Wpisy archiwalne w miesiącu

Listopad, 2008

Dystans całkowity:269.76 km (w terenie 97.60 km; 36.18%)
Czas w ruchu:09:31
Średnia prędkość:21.96 km/h
Liczba aktywności:6
Średnio na aktywność:44.96 km i 2h 22m
Więcej statystyk

Wycieczka na działkę Adama. 100%

Niedziela, 16 listopada 2008 · Komentarze(0)
Wycieczka na działkę Adama. 100% asfalt i chillout. Takie wypady od czasu do czasu są potrzebne :)

Wyścig Niepodległości 2008 rozegrany na terenie arturówka.

Wtorek, 11 listopada 2008 · Komentarze(0)
Wyścig Niepodległości 2008 rozegrany na terenie arturówka.
Do pokonania było 8 okrążeń, każde około 1500 metrów.
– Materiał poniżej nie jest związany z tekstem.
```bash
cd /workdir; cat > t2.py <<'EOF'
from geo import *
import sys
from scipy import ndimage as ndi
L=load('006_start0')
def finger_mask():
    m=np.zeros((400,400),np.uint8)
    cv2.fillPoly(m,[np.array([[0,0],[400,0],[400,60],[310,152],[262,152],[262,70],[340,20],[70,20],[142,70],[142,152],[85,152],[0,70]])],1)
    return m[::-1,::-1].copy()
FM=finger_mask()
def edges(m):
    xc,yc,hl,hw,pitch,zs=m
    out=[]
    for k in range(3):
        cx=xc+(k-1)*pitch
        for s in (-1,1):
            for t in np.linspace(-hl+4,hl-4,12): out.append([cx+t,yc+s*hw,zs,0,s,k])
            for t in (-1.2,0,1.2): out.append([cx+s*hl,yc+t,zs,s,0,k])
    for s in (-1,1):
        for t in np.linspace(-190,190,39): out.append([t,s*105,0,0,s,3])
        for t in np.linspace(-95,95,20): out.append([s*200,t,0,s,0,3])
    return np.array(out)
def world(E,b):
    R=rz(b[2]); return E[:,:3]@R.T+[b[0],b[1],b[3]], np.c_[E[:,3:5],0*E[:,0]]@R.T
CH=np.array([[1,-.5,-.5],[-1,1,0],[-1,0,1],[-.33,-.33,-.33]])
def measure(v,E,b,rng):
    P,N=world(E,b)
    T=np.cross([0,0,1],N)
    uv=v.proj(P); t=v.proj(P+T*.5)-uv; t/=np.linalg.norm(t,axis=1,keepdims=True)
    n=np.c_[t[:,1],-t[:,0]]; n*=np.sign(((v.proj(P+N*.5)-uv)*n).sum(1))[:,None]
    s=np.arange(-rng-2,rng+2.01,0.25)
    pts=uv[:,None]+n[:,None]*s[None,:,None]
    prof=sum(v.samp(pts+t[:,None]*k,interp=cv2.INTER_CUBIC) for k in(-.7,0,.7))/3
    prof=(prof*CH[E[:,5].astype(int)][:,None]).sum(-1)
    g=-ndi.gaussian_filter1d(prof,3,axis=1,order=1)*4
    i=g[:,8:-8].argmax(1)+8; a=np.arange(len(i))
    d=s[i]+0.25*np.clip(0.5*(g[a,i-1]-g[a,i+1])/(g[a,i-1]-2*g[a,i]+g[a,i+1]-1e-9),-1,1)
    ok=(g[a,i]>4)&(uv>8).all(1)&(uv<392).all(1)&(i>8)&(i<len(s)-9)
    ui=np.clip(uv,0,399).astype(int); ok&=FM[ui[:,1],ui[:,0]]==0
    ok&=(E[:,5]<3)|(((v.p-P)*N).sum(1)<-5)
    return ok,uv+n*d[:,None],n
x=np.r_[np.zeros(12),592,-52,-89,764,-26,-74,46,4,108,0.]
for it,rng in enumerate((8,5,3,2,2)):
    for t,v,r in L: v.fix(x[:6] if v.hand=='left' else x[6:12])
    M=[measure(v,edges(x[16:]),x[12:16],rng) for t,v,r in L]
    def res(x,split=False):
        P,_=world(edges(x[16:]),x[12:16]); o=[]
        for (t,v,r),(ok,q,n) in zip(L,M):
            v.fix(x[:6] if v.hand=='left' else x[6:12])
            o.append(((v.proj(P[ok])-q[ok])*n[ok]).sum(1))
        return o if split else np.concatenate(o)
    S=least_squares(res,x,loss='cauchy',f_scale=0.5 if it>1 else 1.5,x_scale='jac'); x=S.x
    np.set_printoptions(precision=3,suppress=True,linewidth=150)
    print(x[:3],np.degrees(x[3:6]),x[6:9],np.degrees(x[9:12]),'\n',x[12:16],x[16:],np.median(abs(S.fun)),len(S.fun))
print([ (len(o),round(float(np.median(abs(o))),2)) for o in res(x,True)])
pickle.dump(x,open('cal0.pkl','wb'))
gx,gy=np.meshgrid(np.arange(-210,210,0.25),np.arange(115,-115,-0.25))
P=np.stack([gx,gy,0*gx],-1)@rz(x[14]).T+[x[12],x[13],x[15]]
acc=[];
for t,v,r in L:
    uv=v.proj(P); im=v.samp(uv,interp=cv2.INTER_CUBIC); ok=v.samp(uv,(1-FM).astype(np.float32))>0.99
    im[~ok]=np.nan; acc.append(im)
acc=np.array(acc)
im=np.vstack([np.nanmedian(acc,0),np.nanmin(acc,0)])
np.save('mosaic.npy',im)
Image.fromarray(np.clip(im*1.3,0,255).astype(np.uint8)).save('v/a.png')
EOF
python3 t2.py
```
Start bardzo ostry (tak ostry, że nawet nie wiedziałem, kiedy czołówka mi odeszła).
Po przejechaniu 1,5 okrążenia, kolega jadący przede mną, wpadł w poślizg i przewrócił się prosto pod moje koła, skutkiem czego efektownym lotem zapoznałem się z glebą :) Po upewnieniu się, że koledze nic się nie stało, wsiadłem na rower i dalej zacząłem kręcić korbą...
Generalnie bardzo udana impreza, gdyby nie fakt, że dostałem dubla :P (spadek formy? wczorajsza impreza? hmm)
Odczyt z pulsometru:
HZ 7%
FZ 0%
PZ 85%

AHA jeszcze jedno...
KAMIL CONGRATULAIONS (obroniłeś honor naszego team'u)
JĘDREK CONGRATULAIONS ( I miejsce w swojej kategorii i przyszłość naszego team'u :P)

KILKA FOTEK





Więcej zdjęć na :
MaxxBike


Trening wraz z Kamilem (już teraz

Niedziela, 9 listopada 2008 · Komentarze(0)
Trening wraz z Kamilem (już teraz Team Friend) po lesie Łagiewnickim. Staraliśmy się nie cisnąć za mocno i pozostawać w strefie II. III strefa trafiała się sporadycznie na niektórych podjazdach. Trasa wybierana na spontanie.

Wykaz z pulsometru:

HZ 50%
FZ 35%
PZ 6%

Co ciekawe pomimo trochę większego ciśnięcia niż wczoraj, średnia wyszła gorsza...

Samotny trening po lesie

Sobota, 8 listopada 2008 · Komentarze(0)
Samotny trening po lesie Łagiewnickim. Trasa wybierana na bieżąco. Zgodnie z planem jeździłem tylko w strefie I oraz II.
Wykaz pulsometru:
HZ 69%
FZ 24%
PZ 0%

Nareszcie pierwszy wypad z

Czwartek, 6 listopada 2008 · Komentarze(0)
Nareszcie pierwszy wypad z Kamilem do Łagiewnik od dłuższej przerwy. Na początku mały rozjazd przez miasto (kolo 30 km/h). W lesie trochę zwolniliśmy (jak to w lesie), ale nadal tępo narzucone przez Kamila było dość wysokie (jak na pierwszy trening po miesiącu za wysokie). Na szczęście szybko doszliśmy do wniosku, że należy trochę zwolnić. Po przejechaniu jakiś 8 km w lesie, Kamila dopadł pech... Zerwany hak przerzutki i to jeszcze w tak niedogodnym miejscu, jakim jest skraj lasu Łagiewnickiego. Z braku narzędzi musieliśmy zostawić wszystko tak jak jest.
Przeszliśmy pieszo do drogi leśnej (kocie łby). Potem tą drogą jeszcze z buta pod górkę i dalej już z górki jakoś Kamil z moją mała pomocą do toczył się aż do asfaltu. Pomimo tego, że już byliśmy na drodze asfaltowej, mieliśmy do pokonania jeszcze jakieś 10 km do sklepu MaxxBike. Na szczęście z pomocą przyszedł nam znaleziony sznurek, który posłużył za linkę holowniczą. Dzięki niemu w miarę sprawnie dojechaliśmy do sklepu, gdzie został wymieniony hak oraz pęknięte kółeczko od wózka przerzutki, uszkodzone podczas holowania.